Super useful, indeed. My only fear is that at times it can lead to superficial understanding. You don't get the satisfying click of all pieces, just a surface level understanding. I find that once AI gives me the lay of the land I still need to deep dive myself, but I can take shortcuts I would have never taken and it feels live traversing the scenery with a map. Pretty nifty!

  • I think it is possible to use AI in a way that ends up with understanding and very easy to use it in a way where nothing at all sticks. Vibe coders by definition know or understand 0% of their codebase but you can use AI in a more questioning manner where you can get answers that are testable, test them immediately, and add the correct answers to the context immediately while embedding a clearer picture in your mental model.

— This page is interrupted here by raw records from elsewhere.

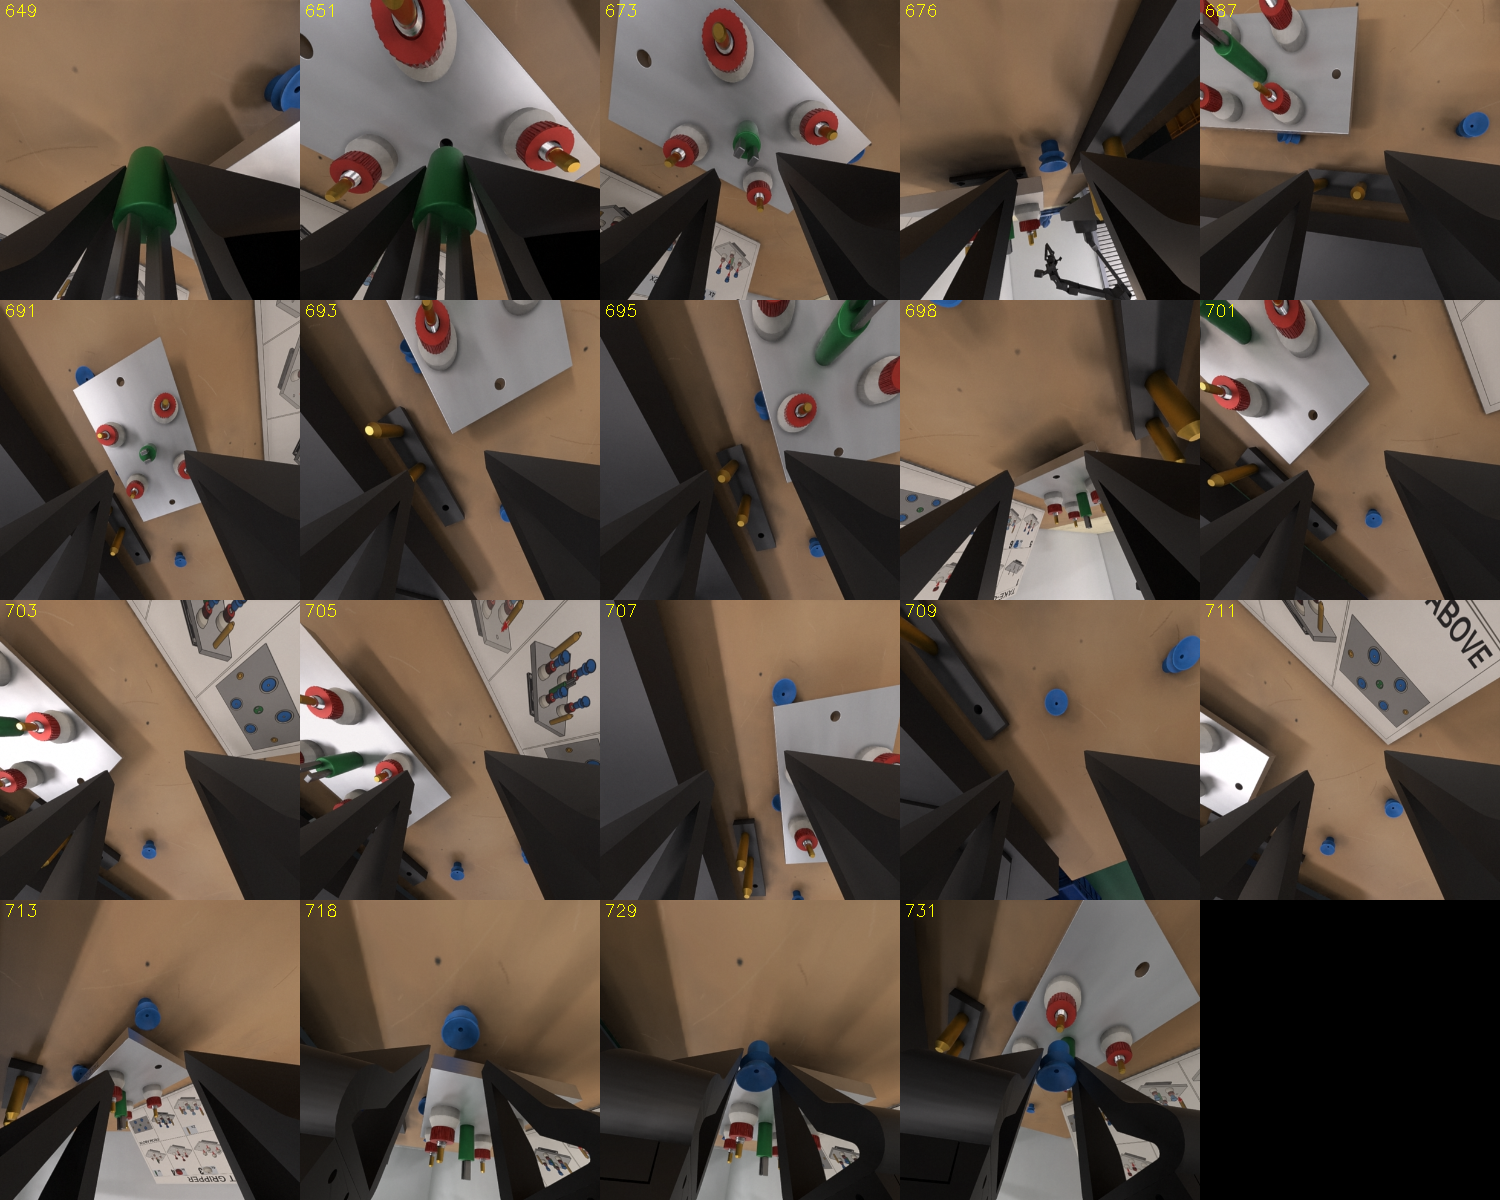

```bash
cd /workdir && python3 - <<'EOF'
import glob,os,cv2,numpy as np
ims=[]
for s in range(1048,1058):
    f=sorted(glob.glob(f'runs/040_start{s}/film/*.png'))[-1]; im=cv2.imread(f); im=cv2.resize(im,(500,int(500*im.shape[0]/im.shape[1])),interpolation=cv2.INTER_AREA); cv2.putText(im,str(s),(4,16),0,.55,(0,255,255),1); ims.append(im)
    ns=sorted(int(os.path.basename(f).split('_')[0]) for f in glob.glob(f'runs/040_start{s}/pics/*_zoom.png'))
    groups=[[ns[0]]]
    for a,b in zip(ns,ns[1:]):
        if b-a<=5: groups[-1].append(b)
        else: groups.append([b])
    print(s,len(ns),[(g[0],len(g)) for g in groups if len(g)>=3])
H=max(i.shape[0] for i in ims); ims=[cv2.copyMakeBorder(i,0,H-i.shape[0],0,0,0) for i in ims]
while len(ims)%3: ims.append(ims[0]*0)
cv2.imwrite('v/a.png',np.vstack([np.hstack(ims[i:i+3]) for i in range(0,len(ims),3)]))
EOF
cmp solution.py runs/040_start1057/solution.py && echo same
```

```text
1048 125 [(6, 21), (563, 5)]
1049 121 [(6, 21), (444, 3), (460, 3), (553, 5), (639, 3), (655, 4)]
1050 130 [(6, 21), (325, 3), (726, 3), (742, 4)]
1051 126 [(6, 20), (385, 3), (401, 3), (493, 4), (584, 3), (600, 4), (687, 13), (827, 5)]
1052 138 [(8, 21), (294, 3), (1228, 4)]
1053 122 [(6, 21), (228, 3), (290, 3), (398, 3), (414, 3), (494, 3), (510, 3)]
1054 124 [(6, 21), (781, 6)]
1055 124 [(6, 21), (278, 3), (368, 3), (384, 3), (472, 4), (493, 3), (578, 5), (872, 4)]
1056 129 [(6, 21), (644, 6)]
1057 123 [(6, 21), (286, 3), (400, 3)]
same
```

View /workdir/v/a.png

I'm about to start a new role. What have you found most effective in using it to learn a new code base? Just asking questions about "what is this class doing" ? drawing architecture diagrams?

  • Just ask it what naturally draws your curiosity and use it to build your mental model. I may add that our company got us enterprise subscription (so models aren't trained on our IP) so I can just point it at the entire codebase, rather than copying/pasting snippets into a chat window.

    What does this program accomplish? How does it accomplish it? Walk me through the boot sequence. Where does it do ABC?

    I work in a company where I frequently interact with adjacent teams' code bases. When working on a ticket that touches another system, I'll typically tell it what I'm working on and ask it to point me to areas in the code that are responsible for that capability and which tests exercise that code. This is a great head start for me. I then start "in the ball park".

    I would not recommend to have it make diagrams for you. I don't know what it is but they LLMs just aren't great at coveting information into diagram form. I've had it explain, quite impressively, parts of code and when I ask it to turn that into a diagram it comes up short. Must be low on training data expressing itself in that medium. It's an okay way to get the syntax for a diagram started, however.

    I wish you an auspicious time in your new role!